Jakarta – Jaringan Media Siber Indonesia (JMSI) memberi atensi dalam perlindungan kemerdekaan pers dan penegakan hukum terhadap penyalahgunaan profesi wartawan. Apalagi telah ada penandatanganan Perjanjian Kerja Sama (PKS) antara Dewan Pers dan Polri.
Hal ini dikatakan Ketua Bidang Organisasi Pengurus Pusat JMSI Dino Umahuk, di sela-sela Rapat Kerja Nasional (Rakernas) II JMSI, yang berlangsung di Anjong Mon Mata, Meoligo, Banda Aceh, Nanggroe Aceh Darussalam (NAD) pada Sabtu (12/11/2022).
Penandatanganan perjanjian kerja sama, menurut Dino, merupakan turunan dari nota kesepahaman atau MoU Dewan Pers dan Polri.
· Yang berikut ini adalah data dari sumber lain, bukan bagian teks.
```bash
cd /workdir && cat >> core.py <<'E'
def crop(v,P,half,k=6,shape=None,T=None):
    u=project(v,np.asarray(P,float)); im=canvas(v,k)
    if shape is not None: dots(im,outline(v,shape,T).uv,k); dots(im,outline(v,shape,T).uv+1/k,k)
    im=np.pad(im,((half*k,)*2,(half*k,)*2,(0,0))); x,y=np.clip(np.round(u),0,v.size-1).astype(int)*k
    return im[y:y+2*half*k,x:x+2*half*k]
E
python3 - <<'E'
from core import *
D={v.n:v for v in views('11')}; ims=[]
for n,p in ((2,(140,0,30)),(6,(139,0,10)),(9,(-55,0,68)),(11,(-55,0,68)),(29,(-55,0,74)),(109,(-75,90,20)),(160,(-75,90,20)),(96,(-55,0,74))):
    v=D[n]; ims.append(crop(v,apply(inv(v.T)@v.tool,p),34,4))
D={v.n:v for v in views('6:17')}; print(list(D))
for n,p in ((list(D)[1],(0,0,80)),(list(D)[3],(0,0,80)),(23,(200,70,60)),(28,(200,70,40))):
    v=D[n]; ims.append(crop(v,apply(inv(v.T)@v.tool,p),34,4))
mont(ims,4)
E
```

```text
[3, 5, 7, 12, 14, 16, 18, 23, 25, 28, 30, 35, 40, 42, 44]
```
Hal ini harus mampu mengurangi kriminalisasi atas kerja dan karya jurnalistik wartawan.
“Jangan ada lagi wartawan yang dilaporkan ke polisi menggunakan regulasi selain UU Nomor 40 Tahun 1999 tentang Pers,”ujarnya.
Menurut Dino, apa yang telah ditandatangani harus bisa menjadi pedoman bagi Dewan Pers dan Polri dalam pelaksanaan teknis perlindungan kemerdekaan pers dan penegakan hukum terhadap penyalahgunaan profesi wartawan.
“Polri harus berkoordinasi dengan Dewan Pers jika menerima laporan dari masyarakat terkait pemberitaan suatu media. Hal itu harus dilakukan untuk menentukan apakah yang dilaporkan masuk kategori karya jurnalistik atau bukan,” tegasnya.
Jika koordinasi Dewan Pers dan Polri memutuskan laporan itu karya jurnalistik, penyelesaiannya melalui mekanisme hak jawab dan hak koreksi atau menyerahkan penyelesaian laporan tersebut ke Dewan Pers.
Mantan Redaktur Pelaksana Koran Acehkita ini menambahkan, Polri baru dapat menindaklanjuti secara proses hukum sesuai ketentuan perundang-undangan, apabila koordinasi kedua pihak memutuskan laporan masyarakat itu masuk kategori perbuatan penyalahgunaan profesi wartawan di luar koridor UU Pers dan Kode Etik Jurnalistik (KEJ).
“Sehingga sengketa pemberitaan hanya diselesaikan lewat UU No 40 Tahun 1999 tentang Pers dengan direkomendasikan oleh Dewan Pers,” ujarnya.